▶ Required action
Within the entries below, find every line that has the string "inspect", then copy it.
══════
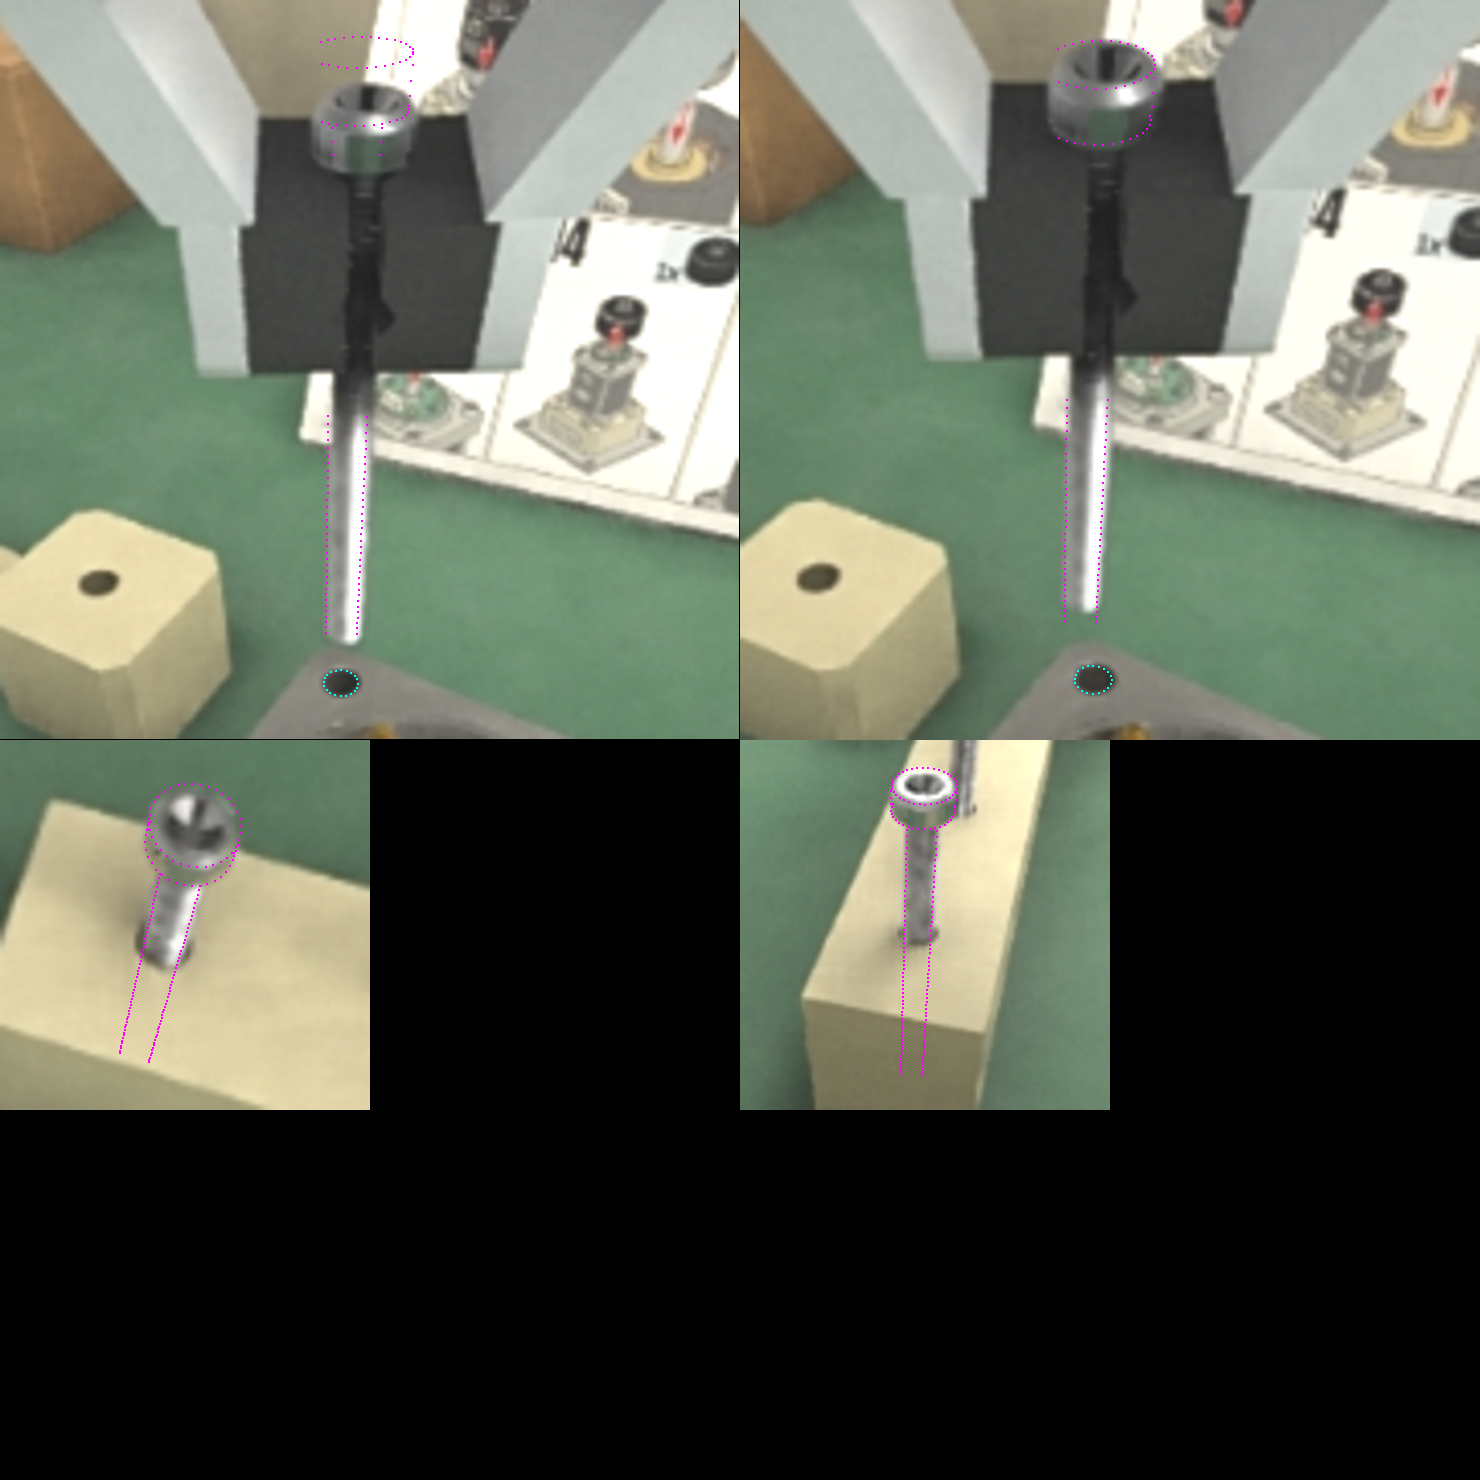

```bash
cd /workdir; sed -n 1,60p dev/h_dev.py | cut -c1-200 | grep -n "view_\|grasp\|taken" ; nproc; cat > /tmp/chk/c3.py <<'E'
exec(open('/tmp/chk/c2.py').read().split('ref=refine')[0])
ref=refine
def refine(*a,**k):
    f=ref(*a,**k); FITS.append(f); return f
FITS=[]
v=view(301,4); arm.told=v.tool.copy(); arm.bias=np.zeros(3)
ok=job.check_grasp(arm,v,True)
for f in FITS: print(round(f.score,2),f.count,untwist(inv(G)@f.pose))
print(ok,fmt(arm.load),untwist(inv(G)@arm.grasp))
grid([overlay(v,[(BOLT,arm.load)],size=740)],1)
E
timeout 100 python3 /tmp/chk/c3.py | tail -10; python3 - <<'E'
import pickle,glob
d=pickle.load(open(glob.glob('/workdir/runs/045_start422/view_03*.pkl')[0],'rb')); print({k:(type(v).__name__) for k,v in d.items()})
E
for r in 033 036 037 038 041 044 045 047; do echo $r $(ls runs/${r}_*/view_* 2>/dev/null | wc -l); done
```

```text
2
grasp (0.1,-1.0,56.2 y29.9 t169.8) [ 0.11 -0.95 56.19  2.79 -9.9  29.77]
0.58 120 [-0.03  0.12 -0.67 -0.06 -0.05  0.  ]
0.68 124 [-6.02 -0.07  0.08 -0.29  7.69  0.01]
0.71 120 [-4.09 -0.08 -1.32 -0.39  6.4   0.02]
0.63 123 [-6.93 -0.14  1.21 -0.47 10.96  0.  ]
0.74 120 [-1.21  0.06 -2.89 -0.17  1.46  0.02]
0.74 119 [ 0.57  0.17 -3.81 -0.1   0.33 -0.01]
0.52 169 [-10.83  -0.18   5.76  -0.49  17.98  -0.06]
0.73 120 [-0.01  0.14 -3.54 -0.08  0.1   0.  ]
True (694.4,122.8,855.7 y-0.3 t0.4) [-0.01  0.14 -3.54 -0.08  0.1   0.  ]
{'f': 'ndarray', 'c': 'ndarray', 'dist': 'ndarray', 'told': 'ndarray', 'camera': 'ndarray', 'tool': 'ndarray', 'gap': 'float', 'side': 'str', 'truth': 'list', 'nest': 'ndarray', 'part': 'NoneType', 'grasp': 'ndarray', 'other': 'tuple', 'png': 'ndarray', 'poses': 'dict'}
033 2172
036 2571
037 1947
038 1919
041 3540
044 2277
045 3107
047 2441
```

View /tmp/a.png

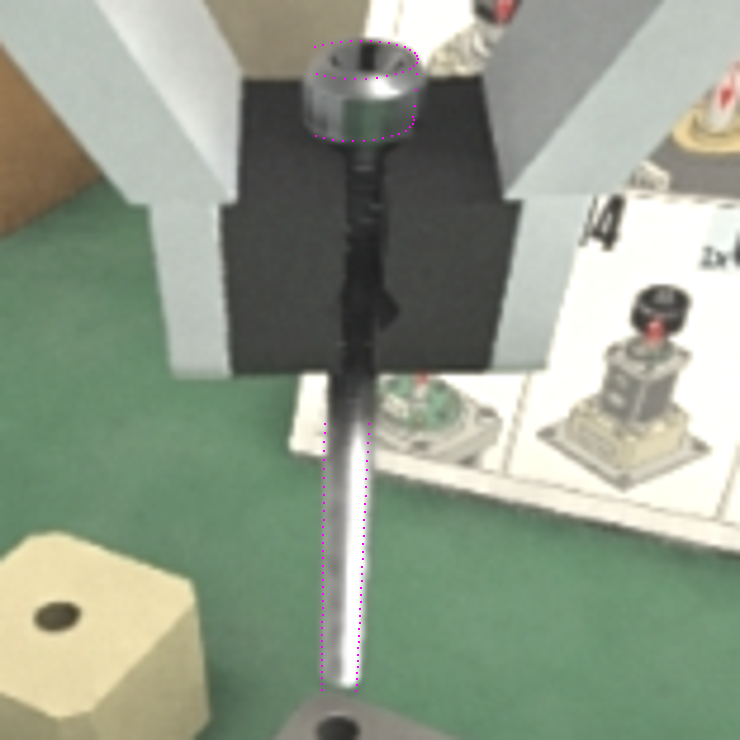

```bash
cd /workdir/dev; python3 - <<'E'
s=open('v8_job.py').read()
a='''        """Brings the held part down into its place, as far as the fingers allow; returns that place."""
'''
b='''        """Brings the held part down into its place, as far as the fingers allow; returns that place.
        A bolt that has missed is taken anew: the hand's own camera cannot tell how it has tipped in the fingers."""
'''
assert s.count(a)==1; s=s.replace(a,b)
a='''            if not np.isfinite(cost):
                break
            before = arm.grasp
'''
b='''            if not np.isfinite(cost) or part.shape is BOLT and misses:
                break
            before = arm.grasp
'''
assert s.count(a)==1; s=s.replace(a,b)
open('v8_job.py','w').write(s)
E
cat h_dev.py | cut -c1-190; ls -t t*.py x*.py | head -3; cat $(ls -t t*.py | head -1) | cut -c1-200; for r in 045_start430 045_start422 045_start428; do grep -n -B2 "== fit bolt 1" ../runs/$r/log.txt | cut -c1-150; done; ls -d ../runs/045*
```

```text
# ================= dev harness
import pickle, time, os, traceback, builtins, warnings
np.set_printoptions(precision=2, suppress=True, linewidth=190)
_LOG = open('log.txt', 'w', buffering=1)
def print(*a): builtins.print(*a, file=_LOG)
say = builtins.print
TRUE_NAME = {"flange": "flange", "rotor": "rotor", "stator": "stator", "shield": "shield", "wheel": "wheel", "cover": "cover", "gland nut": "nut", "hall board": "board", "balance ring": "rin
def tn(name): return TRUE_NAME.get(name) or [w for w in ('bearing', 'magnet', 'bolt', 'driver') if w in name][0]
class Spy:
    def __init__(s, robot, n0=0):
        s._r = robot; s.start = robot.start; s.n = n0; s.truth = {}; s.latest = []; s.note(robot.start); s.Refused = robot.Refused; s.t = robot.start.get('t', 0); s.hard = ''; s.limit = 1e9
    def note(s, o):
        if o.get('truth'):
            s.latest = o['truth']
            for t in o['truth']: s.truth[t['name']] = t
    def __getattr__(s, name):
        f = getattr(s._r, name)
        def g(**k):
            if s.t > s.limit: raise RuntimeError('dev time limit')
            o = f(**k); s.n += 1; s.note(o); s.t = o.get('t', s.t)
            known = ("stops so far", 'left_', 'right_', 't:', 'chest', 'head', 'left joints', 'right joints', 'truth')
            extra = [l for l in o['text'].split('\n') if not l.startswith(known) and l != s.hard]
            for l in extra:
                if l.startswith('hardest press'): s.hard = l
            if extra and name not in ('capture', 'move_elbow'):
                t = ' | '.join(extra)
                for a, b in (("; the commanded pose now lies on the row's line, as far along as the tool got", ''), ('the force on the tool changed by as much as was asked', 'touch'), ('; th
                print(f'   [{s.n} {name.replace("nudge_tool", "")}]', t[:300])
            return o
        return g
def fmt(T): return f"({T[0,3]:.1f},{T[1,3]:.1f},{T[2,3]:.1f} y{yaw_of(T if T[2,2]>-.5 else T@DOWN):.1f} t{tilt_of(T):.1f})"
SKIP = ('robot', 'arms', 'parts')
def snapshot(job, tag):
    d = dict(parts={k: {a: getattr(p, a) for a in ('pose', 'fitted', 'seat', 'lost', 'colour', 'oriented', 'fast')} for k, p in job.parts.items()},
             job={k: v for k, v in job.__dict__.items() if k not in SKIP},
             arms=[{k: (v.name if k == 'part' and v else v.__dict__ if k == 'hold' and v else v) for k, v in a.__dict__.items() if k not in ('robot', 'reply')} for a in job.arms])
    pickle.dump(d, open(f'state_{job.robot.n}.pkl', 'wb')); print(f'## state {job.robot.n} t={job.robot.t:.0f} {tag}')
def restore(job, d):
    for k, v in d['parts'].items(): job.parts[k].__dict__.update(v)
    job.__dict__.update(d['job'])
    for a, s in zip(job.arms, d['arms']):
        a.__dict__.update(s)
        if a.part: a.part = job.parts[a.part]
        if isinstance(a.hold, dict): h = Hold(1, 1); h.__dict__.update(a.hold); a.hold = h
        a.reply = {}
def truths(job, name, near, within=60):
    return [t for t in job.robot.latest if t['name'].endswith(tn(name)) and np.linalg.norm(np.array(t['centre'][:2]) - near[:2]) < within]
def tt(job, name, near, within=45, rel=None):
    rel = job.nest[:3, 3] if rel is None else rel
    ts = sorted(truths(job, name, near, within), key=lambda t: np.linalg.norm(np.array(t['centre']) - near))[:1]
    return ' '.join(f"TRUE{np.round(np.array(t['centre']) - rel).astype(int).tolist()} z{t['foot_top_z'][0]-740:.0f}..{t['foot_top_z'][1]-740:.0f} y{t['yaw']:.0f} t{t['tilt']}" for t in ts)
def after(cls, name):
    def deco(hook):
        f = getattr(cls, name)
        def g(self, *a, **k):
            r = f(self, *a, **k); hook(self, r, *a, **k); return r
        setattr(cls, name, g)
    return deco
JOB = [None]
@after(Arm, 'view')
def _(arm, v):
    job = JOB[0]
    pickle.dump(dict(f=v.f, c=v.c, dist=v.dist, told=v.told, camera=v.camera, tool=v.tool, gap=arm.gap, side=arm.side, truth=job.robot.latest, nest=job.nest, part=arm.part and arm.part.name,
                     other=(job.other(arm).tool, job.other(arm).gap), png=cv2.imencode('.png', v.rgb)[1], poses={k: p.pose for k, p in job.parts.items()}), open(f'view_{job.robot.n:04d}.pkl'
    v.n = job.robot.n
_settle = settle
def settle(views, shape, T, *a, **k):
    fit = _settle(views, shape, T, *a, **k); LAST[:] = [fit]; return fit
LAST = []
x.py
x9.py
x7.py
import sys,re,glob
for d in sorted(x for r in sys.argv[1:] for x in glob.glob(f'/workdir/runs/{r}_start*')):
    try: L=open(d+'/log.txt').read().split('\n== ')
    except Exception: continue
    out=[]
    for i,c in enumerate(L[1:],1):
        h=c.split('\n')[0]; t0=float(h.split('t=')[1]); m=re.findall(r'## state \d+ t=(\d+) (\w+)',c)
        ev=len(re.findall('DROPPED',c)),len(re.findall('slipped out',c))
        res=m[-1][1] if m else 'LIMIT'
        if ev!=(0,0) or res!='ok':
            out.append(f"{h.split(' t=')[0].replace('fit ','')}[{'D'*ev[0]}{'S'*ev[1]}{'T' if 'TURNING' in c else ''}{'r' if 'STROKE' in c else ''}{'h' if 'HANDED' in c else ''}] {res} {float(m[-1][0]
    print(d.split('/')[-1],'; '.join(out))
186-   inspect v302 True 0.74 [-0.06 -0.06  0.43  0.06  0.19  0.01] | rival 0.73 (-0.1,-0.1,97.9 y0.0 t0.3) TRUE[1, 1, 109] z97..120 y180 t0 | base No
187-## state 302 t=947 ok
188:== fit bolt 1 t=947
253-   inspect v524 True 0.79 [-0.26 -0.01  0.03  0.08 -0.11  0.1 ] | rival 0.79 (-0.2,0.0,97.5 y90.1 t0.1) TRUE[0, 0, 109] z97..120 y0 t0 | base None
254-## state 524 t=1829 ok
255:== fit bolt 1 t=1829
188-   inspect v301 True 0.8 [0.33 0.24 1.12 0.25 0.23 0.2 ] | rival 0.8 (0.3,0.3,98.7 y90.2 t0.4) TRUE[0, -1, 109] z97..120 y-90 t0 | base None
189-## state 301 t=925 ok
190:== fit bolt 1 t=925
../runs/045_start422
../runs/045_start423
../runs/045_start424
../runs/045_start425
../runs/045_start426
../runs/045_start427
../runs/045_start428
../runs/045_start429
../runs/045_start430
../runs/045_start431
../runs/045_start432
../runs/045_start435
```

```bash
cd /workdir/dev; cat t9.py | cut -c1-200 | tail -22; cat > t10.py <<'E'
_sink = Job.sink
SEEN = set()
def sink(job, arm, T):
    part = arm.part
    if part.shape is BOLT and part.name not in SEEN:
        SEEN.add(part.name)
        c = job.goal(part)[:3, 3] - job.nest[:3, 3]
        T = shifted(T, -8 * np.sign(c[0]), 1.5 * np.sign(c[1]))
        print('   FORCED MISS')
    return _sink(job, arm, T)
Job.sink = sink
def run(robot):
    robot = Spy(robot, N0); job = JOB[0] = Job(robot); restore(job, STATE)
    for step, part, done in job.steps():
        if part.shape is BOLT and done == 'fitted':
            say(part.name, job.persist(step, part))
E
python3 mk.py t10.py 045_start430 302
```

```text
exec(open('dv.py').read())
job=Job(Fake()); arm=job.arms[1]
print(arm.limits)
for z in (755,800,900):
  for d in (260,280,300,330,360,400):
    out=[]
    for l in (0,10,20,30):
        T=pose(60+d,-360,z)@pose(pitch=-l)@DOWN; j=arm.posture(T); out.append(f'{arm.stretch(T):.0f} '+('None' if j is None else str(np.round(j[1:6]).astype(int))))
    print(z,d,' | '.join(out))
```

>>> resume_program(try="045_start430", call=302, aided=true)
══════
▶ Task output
186-   inspect v302 True 0.74 [-0.06 -0.06  0.43  0.06  0.19  0.01] | rival 0.73 (-0.1,-0.1,97.9 y0.0 t0.3) TRUE[1, 1, 109] z97..120 y180 t0 | base No
253-   inspect v524 True 0.79 [-0.26 -0.01  0.03  0.08 -0.11  0.1 ] | rival 0.79 (-0.2,0.0,97.5 y90.1 t0.1) TRUE[0, 0, 109] z97..120 y0 t0 | base None
188-   inspect v301 True 0.8 [0.33 0.24 1.12 0.25 0.23 0.2 ] | rival 0.8 (0.3,0.3,98.7 y90.2 t0.4) TRUE[0, -1, 109] z97..120 y-90 t0 | base None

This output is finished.